I think I'm going to dis-enroll Nick from school tomorrow. Let freedom ring.
Adrienne tired out for her school's production of a radio play of It's a Wonderful Life. So it's an anxious wait for morning to see if she'll get a part.
We went to Las Vegas over the weekend and I'm officially glad I don't live there anymore. It's smelly. It's dirty. There are too many people, too many cars. I hate Wal-Mart with a passion. I do miss Target, but you can't have it all, right?
And the big news. I'm going to start homeschooling Nick right away. Last night I enrolled him in Clonlara, which is a homeschool program that's very free and open to interpretation. Not free-free of course. Oh no. But considerably less than a private school. And worth it. Just to see his face when I told him he didn't have to go to school anymore was worth every penny and more. Today he stayed home sick from school and I told him he could do a trial run of homeschooling. Here's what he did today:
1. Watched one show on Discovery Channel closely enough to discuss it with me when I got home. (He watched myth busters and was able to tell me that the myth about people dying if they are completely covered with paint is a plausibility, not a proven fact.)
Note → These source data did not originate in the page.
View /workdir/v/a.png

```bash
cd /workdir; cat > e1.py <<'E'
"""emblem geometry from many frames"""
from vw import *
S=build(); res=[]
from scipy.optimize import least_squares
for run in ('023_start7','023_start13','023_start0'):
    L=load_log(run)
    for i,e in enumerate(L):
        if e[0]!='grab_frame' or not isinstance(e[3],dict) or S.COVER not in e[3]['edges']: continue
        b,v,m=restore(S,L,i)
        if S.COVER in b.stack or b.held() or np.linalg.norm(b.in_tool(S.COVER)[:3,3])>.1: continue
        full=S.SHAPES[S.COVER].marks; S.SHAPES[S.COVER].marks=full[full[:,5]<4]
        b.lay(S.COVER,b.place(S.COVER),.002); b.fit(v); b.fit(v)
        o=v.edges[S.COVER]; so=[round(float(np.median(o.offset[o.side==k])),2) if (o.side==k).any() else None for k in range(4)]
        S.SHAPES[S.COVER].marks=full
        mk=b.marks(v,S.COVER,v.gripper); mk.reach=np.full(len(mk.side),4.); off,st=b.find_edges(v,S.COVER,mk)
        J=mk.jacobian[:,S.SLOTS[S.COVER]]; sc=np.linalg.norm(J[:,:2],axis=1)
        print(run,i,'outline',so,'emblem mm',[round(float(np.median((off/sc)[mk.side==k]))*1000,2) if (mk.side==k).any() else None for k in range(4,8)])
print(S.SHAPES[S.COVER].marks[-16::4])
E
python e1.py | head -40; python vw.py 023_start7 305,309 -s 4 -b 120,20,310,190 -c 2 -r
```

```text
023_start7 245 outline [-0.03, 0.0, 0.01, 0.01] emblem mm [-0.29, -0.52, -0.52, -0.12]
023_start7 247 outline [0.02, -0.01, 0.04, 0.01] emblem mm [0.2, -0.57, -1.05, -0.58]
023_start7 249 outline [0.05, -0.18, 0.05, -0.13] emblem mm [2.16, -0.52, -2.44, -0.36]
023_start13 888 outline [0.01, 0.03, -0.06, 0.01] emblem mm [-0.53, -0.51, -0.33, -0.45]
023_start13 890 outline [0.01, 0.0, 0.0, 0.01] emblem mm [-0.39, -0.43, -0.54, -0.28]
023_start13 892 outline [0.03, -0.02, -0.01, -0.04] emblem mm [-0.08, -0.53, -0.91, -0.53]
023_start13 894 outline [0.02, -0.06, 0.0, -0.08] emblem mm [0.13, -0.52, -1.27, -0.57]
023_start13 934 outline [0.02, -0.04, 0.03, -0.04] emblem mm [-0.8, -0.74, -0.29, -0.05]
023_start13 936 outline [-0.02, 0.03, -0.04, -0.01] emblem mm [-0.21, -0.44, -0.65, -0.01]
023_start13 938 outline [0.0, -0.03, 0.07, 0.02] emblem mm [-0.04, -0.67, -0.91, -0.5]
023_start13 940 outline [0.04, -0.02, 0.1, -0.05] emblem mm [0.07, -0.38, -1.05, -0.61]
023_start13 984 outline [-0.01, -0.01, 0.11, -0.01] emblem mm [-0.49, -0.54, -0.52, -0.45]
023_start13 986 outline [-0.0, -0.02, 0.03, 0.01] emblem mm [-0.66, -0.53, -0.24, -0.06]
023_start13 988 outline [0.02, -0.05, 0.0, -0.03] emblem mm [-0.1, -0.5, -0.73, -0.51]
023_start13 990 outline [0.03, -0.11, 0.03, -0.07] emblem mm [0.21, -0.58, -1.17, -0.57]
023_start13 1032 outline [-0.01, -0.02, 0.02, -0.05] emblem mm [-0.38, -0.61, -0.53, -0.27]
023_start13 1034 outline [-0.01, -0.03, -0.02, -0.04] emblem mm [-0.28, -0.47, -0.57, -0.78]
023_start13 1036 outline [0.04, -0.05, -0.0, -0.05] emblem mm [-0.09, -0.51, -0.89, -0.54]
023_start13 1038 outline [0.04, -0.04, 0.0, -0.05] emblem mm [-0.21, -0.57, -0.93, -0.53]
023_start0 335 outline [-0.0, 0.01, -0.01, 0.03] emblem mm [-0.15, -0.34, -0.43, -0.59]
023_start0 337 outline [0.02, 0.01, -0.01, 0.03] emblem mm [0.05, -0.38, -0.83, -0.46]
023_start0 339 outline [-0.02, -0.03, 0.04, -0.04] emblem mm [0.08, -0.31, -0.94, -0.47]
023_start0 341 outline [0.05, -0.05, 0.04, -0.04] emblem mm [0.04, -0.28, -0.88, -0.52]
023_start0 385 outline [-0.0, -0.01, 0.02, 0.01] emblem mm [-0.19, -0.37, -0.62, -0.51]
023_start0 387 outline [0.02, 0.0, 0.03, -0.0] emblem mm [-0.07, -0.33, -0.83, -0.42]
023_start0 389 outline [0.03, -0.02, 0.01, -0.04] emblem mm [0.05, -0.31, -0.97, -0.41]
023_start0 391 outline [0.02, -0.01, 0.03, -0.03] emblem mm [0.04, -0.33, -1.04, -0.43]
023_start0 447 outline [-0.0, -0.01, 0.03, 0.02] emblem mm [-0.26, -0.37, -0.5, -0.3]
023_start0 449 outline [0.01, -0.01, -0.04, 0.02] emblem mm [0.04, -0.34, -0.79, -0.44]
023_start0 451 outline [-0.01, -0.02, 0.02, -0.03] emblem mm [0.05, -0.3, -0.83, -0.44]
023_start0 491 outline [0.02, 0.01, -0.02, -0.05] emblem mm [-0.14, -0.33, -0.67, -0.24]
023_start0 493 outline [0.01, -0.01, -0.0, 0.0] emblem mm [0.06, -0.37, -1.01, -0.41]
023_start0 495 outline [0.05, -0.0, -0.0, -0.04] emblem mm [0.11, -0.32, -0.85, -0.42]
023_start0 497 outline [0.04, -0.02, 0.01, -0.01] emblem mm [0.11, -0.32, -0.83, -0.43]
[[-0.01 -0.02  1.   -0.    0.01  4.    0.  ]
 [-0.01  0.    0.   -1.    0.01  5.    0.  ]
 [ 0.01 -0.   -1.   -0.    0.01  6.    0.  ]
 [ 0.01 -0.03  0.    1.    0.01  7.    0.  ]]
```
2. Went out and collected five very different rocks and made a list of their characteristics.
3. Gathered the items he needs to make a machine that will: push a toy car at least four inches, break an empty egg shell, pop a balloon and blow out a candle.
4. Brainstormed a name for his school and designed a logo. So far he's considering the following two names: The Congress Middle School and Nick's Ninja Academy.
5. Designed a menu for this weekend. Chicken chili, salad, crackers, hot chocolate and ice cream. Tomorrow he'll find recipes and start building a shopping list.
I already feel a thousand times more relaxed. I am done sending him to public school. I never have to deal with it ever, ever again. Never. Inside, I'm doing the Mexican hat dance. Inside I'm collapsing with relief. The struggle is over.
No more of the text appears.